The $1.6 billion bid made by Brittania-U Nigeria Limited for the three oil blocks offered for sale by Chevron Nigerian Limited, has raised eyebrows among other bidders as they wait with bated breath for the company to finance the acquisition.
The concern in the oil industry, THISDAY learnt, has been fuelled by the fact that the largest Nigerian independent, Seplat Petroleum Development Company, which emerged the reserve bidder for the blocks and has a track record of funding large acquisitions, was unable to offer up to half of Brittania-U’s bid, described as very aggressive, for the assets.
In stark contrast to Brittania-U’s bid, Seplat offered only $630 million for Chevron’s 40 per cent stake in Oil Mining Leases (OMLs) 52, 53 and 55.
Meanwhile, the mean value of the three blocks combined was estimated at between $500 million and $600 million by oil industry sources.
Apart from the Seplat/Amni Consortium, two other bidders for the blocks included Niger Delta Petroleum/South Atlantic Petroleum (SAPETRO) and Sahara/Septa, which are all Nigerian companies.
Brittania-U and these three consortia made it to the final stage of the three-month long bidding process for the three acreages.
SAPETRO already has joint ventures with Total and China National Offshore Oil Corporation (CNOOC) for deepwater blocks.
Some of the other companies that could not make it to the final round included First Hydrocarbons Nigeria, the local-arm of London-listed Afren, Vertex, and Sogenal Oil.
Also, First Exploration and Production and Belema Oil were said to have submitted bids for only OML 55, but Chevron insisted on dealing with bidders that would acquire all the three acreages.
Although all efforts to contact the Chairman/CEO of Brittania-U. Mrs. Uju Ifejika, a lawyer, who had a long stint working in the oil and gas sector for Texaco, proved unsuccessful, an industry source conversant with the transaction said it was wrong for the other bidders to underestimate the capacity of Brittania-U to pay for the assets.
He said he was aware that Brittania-U, in conjunction with Schlumberger, as its technical partner, did its due diligence and like other bidders, had access to Chevron’s data room in Houston, Texas.
He said even the data and evaluation provided by the Department of Petroleum Resources (DPR) and Chevron on the blocks showed that the three acreages had 3.9 trillion cubic feet of gas and 2P (proven) reserves of 280 million barrels.
Giving a breakdown, he said OML 52 holds proven reserves of 67.09 million barrels of oil equivalent (mboe) but is predominantly a gas field, OML 53 has 75.51mboe, while OML 55 has 68.27mboe.

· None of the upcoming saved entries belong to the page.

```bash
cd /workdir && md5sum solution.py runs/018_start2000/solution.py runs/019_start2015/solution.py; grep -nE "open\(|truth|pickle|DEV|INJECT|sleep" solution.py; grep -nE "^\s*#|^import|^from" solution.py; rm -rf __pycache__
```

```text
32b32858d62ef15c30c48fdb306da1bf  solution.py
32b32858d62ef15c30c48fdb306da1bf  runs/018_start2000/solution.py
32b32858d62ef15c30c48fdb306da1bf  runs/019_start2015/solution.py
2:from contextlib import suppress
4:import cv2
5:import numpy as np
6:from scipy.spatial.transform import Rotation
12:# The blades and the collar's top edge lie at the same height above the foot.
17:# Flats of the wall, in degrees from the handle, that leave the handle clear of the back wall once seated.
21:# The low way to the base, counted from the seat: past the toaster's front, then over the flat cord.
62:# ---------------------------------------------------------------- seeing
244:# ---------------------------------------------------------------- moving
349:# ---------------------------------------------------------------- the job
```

All these, he added, exclude the condensates, which attract a higher price than crude oil in the international oil market.
He said OML 52 has condensates of 8,340,000 barrels; OML 53, 93,780,000 barrels; while OML 55 has 15,330,000 barrels.
On this basis, he explained that Brittannia-U was properly advised on the valuation of the three blocks by Schlumberger, which felt that the $1.6 billion was a fair value for the assets.
He dismissed the notion that Britannia-U lacked the capacity to raise the money to pay for the three blocks, stating that other bidders that had gone out of their way to run down Britannia-U had forgotten that the company was already an upstream operator.
“Brittania-U is the operator of Ajapa field in OML 90, which currently produces 7,500 barrels per day. In addition, the company owns a Floating Production Storage Offloading (FPSO) vessel, has a shuttle tanker and a fleet of offshore vehicles and an oil block in Ghana.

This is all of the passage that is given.